- Editeur : Gallimard
- Nombre de pages : 309 pages
- ISBN : 978-2-07-046303-9
- Disponible à la BU des Cerclades
Résumé de l’éditeur :
Parle-moi de ‘Là-bas’! Parle-moi surtout-surtout de la Marne, grand vent qui voyage sans répit de par le monde! On dit que Théodore est mort dans une tranchée. Je ne comprends pas. Pourquoi l’armée de ‘Là-bas’ se cachait-elle dans des trous au lieu de monter au front? Pourquoi y attendait-elle que le Teuton fonde sur elle? Man Hortense a perdu son fils Théodore, coupeur de canne émérite, à la bataille de la Marne, pendant la guerre de 14-18.
Mais elle ne comprend pas ce qui s’est réellement passé sur ce front si loin de la Martinique… Théodore faisait partie du ‘Bataillon créole’ dans lequel des milliers de jeunes soldats s’enrôlèrent pour aller combattre dans la Somme, la Marne, à Verdun et sur le front d’Orient, dans la presqu’île de Gallipoli et aux Dardanelles. C’est du point de vue martiniquais, celui des parents des soldats, que Raphaël Confiant a choisi de nous faire vivre cette guerre.
Il ya donc Man Hortense ; mais aussi Lucianise, qui tente d’imaginer son frère jumeau Lucien à Verdun : Euphrasie, la couturière, qui attend les lettres de son mari, Rémilien, prisonnier dans un camp allemand. Et, à leurs côtés, ceux qui sont revenus du front : rescapés, mutilés et gueules cassées créoles… Éloge de la mémoire brisée et sans cesse recousue, Le Bataillon créole donne la parole à ces hommes et à ces femmes qui, à mille lieues des véritables enjeux de la Grande Guerre, y ont vu un moyen d’affirmer leur attachement indéfectible à ce qu’ils nommaient la ‘mère patrie’.
Critique Le Bataillon créole (Guerre de 1914-1918)
« Ainsi d’oubli, il ne sera jamais plus question… », telle est la phrase qui clôt Le Bataillon créole.
Par ce roman, Raphaël Confiant fait en effet œuvre d’histoire et de mémoire. Il convoque le souvenir de ces Antillais, partis combattre loin de leur terre natale durant la Guerre de 14-18. Le « bataillon créole », dans lequel s’engagèrent des milliers de Martiniquais, demeure encore méconnu.
Parmi eux, nous croisons Lucien, Théodore, Rémilien et d’autres encore. Partis la fleur au fusil pour libérer la « mère patrie », ils ne tardent pas à découvrir l’atrocité du front. Pendant ce temps, ils laissent qui une mère, qui une sœur, qui une famille. Ils reviendront « gueules cassées » ou perdront la vie au combat.

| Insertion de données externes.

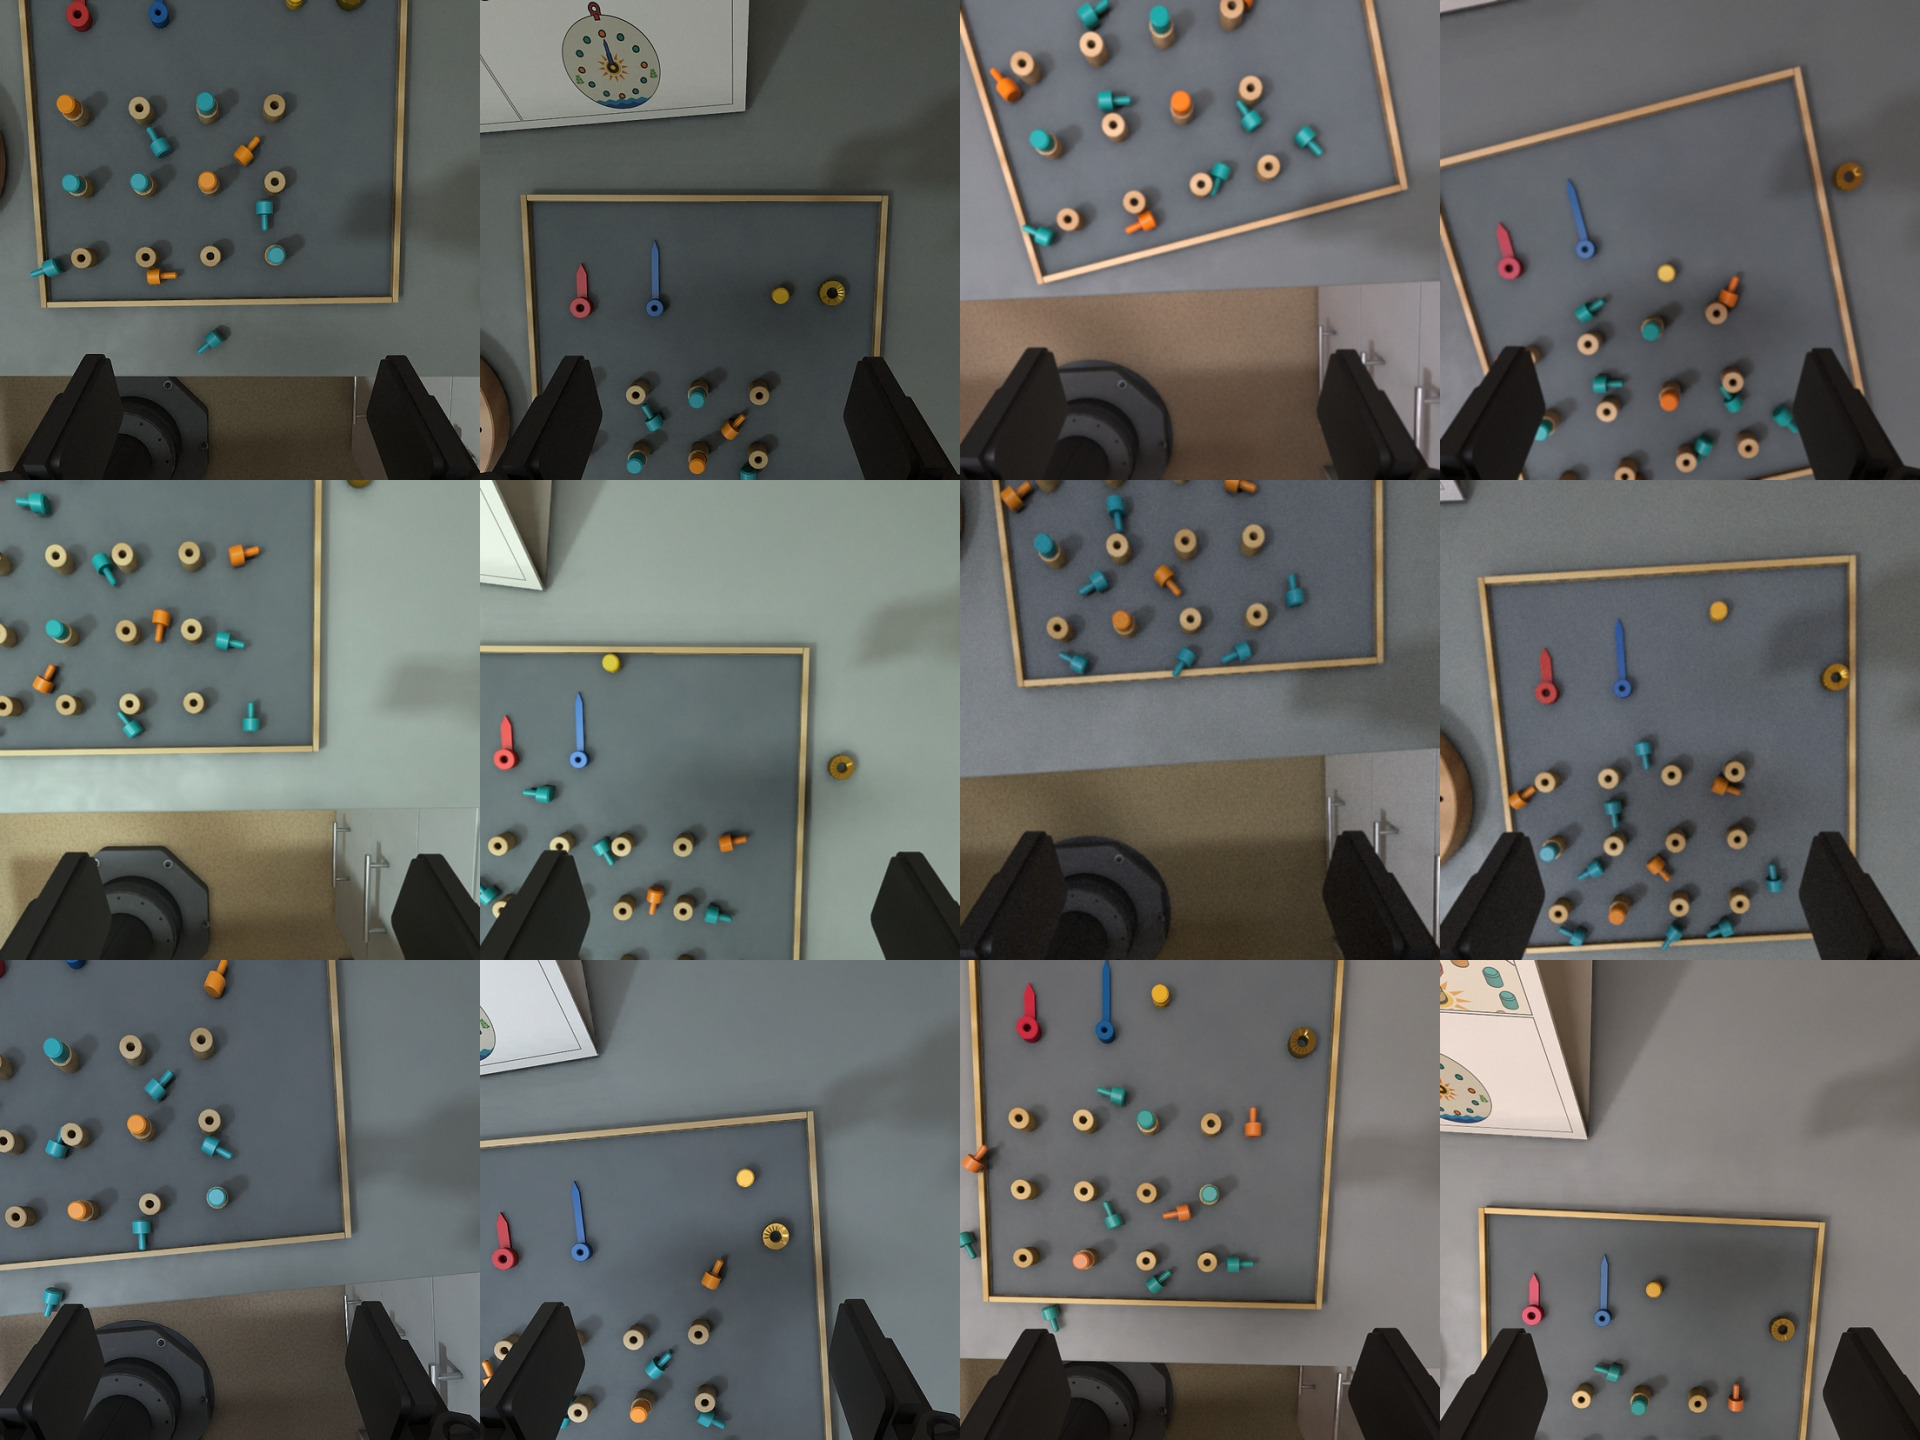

Roman qui navigue sans cesse entre les soldats et ceux qui restent, le Bataillon créole se joue du récit classique. Marqué par l’oralité, il est de ces « chanters rauques du bel-air, (…) des biguines mélancoliques, (…) des contes », pour reprendre les mots de l’auteur.
Le lecteur est pris dans une spirale narrative, mené d’une rive à l’autre de l’Atlantique. « Là-bas », Verdun côtoie les taxis de la Marne et les Dardanelles, pendant qu’ « Ici-là » on pleure l’absence et on raconte la déclaration de guerre à côté de l’éruption de 1902.
Fragmentée, la trame de la mémoire se tisse peu à peu.
L’auteur porte son récit à travers de multiples voix et de multiples formes : récit distancié, lettres des poilus, plaintes d’une mère, souvenirs d’un homme.
L’on y découvre une société martiniquaise encore marquée par un esclavage que l’on veut taire et oublier. Il s’agit pour la colonie d’exister aux yeux de la métropole, mais aussi de se venger du joug des Békés, ces Créoles blancs, anciens maîtres esclavagistes. Bien loin du théâtre de la guerre, les Antilles consentent pourtant à verser « l’impôt du sang » avec enthousiasme. Ainsi le scande l’hymne créole, véritable leitmotiv de l’œuvre.
Le français reste la langue des élites, qui sauve les soldats qui la maîtrisent, qui convainc du bien-fondé de la guerre. Le créole résiste néanmoins, y compris dans la langue composite de Raphaël Confiant.
Roman déroutant, parfois violent et profondément humain, le Bataillon créole fait revivre un pan d’histoire et rend justice au sacrifice de ces jeunes soldats. La statue du Soldat inconnu nègre, impassible et muette, rappelle à jamais leur engagement.